El 14 de abril de 1789, Josefa Juliana de Herrera hacía testamento, en el que, entre otros asuntos, solicitaba ser enterrada en el convento de franciscanos descalzos de San Pedro de Alcántara, a las afueras de la ciudad, junto a la ermita de Nuestra Señora de las Angustias, y muy cerca de la ribera del río Júcar; allí estaban enterrados también su esposo y otros miembros de la familia Clemente de Aróstegui. Por el documento sabemos que pertenecía a la hermandad mariana radicada en la ermita cercana, y que su hijo, a quien donaba, entre otros objetos de valor, la cantidad de tres mil reales y una escultura de San Antonio que se encontraba en el oratorio particular de la familia, aún no había regresado para entonces de las Indias[6].

Su fallecimiento se produciría el 26 de enero del año siguiente, por lo que el 8 de octubre de 1791, los seis hijos del matrimonio se presentaban otra vez ante el mismo escribano, José Félix Navalón, con el fin de solucionar los asuntos relativos al mayorazgo que había fundado la abuela, Quiteria Salonarde. El matrimonio entre Antonio Clemente de Aróstegui y Josefa Juliana de Herrera y Salonarde, además del primogénito, Antonio José, quien para entonces ya se encontraba de regreso en la península, contaba con una hija, la ya citada Manuela, y otros cuatro hermanos varones: Manuel, presbítero; Fernando, teniente de navío en la Armada, destinado en Cartagena; y Pedro y José Eusebio, clérigos ambos, ordenados para entonces de menores[7].

Sin embargo, poco tiempo más le quedaría de vida al primogénito de la familia, quien, el 12 de enero de 1798, otra vez ante el mismo escribano familiar, redactaba testamento. En el documento dice haber nacido en la ciudad de Madrid, pero que nunca había perdido la vecindad conquense. Por otra parte, desea ser enterrado también, tal y como lo había hecho su padre, en el mismo convento de San Pedro de Alcántara, de franciscanos descalzos, vestido con uniforme militar y con el manto capitular de la orden de Santiago, a la que pertenecía.

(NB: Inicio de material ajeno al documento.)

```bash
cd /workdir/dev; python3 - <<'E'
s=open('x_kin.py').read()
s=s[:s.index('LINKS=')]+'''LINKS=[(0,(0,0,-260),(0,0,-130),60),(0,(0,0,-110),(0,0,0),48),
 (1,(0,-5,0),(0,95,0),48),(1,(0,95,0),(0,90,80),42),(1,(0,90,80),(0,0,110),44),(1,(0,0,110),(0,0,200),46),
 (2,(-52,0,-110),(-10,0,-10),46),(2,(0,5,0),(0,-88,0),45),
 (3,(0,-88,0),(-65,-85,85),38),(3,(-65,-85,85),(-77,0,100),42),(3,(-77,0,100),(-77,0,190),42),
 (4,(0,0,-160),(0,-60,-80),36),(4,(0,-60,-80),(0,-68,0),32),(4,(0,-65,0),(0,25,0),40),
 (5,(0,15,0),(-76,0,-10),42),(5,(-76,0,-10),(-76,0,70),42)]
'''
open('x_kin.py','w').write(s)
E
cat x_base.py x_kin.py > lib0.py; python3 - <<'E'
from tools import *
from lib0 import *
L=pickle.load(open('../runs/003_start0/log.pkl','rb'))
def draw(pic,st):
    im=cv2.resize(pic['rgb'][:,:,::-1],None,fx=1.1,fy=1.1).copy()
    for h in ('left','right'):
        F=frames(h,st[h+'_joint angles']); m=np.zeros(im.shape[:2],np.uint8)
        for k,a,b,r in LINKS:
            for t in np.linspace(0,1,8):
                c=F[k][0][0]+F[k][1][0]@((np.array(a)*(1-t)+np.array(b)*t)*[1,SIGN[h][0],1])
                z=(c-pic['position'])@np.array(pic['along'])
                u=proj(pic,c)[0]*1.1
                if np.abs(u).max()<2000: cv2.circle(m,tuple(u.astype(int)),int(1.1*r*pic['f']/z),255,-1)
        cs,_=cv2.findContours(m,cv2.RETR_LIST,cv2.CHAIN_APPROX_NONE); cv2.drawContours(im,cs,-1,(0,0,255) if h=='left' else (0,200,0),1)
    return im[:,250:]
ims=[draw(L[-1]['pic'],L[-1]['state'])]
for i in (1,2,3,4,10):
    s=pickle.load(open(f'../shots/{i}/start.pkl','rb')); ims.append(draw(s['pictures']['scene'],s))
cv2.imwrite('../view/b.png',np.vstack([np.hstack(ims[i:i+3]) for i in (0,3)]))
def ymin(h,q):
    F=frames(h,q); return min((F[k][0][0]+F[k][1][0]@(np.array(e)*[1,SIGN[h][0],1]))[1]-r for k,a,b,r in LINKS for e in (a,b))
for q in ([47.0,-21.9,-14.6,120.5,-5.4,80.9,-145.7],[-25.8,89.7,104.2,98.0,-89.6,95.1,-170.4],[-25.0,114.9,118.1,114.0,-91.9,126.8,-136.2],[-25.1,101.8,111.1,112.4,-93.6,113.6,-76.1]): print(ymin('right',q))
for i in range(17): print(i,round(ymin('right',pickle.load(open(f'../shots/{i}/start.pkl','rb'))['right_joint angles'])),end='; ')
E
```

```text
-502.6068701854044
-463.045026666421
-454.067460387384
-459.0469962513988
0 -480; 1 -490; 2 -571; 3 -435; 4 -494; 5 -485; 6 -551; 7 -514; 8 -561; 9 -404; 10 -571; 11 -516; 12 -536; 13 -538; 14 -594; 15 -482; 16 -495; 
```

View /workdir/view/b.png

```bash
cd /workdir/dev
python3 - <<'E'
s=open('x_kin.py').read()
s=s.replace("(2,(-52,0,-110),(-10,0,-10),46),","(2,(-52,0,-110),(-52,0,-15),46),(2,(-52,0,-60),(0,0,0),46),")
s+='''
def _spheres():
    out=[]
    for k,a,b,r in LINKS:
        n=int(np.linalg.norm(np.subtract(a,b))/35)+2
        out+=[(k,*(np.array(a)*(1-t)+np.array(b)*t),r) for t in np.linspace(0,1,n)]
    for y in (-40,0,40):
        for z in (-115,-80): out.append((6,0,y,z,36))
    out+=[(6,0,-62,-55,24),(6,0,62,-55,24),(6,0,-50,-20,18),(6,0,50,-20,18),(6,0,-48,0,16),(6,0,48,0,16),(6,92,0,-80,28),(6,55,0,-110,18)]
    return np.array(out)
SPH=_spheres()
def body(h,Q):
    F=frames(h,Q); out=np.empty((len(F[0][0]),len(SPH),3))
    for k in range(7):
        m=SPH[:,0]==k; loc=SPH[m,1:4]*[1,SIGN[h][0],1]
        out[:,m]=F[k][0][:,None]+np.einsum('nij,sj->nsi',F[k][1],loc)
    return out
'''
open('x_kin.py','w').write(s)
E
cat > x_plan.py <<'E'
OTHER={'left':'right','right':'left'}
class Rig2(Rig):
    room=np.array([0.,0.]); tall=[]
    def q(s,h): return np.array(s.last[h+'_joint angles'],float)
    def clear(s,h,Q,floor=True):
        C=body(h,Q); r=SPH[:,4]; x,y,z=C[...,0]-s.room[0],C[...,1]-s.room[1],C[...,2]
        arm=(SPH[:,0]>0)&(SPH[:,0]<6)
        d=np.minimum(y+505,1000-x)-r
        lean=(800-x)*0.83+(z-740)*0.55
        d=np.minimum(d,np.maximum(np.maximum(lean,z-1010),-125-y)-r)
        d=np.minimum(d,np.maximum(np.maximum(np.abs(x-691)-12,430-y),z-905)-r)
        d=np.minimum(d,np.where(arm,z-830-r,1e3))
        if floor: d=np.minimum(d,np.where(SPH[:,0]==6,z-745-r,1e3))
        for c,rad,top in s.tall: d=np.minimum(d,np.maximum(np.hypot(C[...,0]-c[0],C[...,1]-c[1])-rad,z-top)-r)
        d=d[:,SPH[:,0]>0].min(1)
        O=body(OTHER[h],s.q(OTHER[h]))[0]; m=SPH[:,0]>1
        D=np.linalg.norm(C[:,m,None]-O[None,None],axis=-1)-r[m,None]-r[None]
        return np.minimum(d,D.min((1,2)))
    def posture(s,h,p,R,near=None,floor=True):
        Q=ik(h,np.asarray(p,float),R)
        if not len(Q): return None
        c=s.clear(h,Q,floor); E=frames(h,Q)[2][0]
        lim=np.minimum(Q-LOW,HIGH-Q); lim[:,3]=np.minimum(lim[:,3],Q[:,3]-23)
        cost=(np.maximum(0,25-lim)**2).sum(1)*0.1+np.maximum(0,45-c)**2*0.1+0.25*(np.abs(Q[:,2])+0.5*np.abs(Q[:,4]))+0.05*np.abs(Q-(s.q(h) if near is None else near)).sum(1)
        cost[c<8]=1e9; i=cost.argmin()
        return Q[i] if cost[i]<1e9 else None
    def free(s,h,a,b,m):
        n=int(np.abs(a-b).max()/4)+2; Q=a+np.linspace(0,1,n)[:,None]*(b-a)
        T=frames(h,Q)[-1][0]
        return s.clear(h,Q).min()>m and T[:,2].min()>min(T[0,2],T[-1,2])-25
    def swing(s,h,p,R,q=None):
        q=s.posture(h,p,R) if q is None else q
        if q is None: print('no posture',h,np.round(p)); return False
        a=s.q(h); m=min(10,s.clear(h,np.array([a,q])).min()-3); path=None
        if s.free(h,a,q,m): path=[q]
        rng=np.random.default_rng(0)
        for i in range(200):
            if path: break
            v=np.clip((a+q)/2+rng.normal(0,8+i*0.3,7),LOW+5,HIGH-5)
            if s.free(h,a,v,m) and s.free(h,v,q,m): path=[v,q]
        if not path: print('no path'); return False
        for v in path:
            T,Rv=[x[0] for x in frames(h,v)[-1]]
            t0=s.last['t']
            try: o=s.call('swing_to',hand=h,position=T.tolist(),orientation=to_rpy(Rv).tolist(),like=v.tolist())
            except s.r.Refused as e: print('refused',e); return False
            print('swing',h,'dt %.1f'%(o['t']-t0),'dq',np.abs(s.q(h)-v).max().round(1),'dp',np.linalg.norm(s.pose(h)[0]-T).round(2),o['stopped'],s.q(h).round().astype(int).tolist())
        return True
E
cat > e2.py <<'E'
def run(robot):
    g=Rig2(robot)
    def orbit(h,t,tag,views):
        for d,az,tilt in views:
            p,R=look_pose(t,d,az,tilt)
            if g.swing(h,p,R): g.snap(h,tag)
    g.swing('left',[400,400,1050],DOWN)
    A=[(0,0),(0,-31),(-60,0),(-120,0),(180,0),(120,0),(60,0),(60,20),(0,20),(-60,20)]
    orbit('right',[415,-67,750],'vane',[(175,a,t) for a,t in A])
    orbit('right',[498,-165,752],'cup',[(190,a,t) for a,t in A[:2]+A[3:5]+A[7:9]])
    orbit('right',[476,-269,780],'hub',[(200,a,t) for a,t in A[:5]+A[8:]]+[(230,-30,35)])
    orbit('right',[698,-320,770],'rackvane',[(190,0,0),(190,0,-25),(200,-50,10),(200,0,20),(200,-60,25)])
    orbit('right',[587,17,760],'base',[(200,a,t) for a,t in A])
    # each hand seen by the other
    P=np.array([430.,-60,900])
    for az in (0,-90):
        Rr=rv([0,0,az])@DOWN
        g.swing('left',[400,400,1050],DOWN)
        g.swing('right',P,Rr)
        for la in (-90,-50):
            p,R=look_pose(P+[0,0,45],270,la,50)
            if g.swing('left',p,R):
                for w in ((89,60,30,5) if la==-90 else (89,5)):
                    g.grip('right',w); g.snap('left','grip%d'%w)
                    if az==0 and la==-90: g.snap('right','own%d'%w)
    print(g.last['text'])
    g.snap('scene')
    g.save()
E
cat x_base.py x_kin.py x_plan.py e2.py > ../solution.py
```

Expresa también haber estado casado con María Francisca Neulant y Morón, natural de Gandía, en el reino de Valencia, quien había fallecido el 22 de diciembre del año anterior. Finalmente, declara tener una única hija, María Josefa Rita Clemente de Aróstegui Neulant, que en ese momento es todavía menor de edad, a la que hace heredera universal de todos sus bienes[8]. En efecto, en ese mismo protocolo notarial figura también el testamento de la propia María Francisca Neulant, hija de Enrique Neulant y de Mariana Morón, redactado apenas dos días antes de su fallecimiento.

Antonio José murió el 24 de septiembre de 1800, pero antes de su fallecimiento se había casado en segundas nupcias con Nicolasa Hernán, hija del administrador general de rentas de la ciudad, en cuyo cargo había sustituido algunos años antes a su padre, Antonio Clemente de Aróstegui y Salonarde, para lo que había hecho un depósito en metálico de treinta mil reales. No obstante, el fallecimiento de nuestro protagonista, sin haberle dado tiempo antes de tener descendencia tampoco de este segundo matrimonio, dejó a la única hija de su primer matrimonio, la citada María Rita, como única heredera de un rico patrimonio familiar.

Sin embargo, antes de hablar de la única hija que Antonio José tuvo en su matrimonio, creo conveniente pasar a referir algunos datos sobre el resto de sus hermanos. Manuel Clemente de Aróstegui, quien en algunos documentos figura también como José Manuel Clemente de Aróstegui, era capellán mayor de la capilla del Espíritu Santo, que habían fundado en el siglo XVI Andrés Hurtado de Mendoza, marqués de Cañete y virrey de Perú, como también lo habían sido otros miembros de la familia, su tío, el ya citado José Clemente de Aróstegui Salonarde. Fue también, como éste, familiar del Santo Oficio, habiendo heredado de su padre, según algunos documentos, el cargo de regido perpetuo del ayuntamiento conquense, a pesar de su pertenencia al estamento eclesiástico, aunque inmediatamente lo vendió en la cantidad de mil quinientos reales. Había nacido también en Madrid, como su hermano mayor, e hizo testamento el 17 de junio de 1797. Sin embargo, aún debió vivir algún tiempo más, pues firmó algunos documentos como apoderado de su sobrina, María Rita, tal y como era el deseo de su padre.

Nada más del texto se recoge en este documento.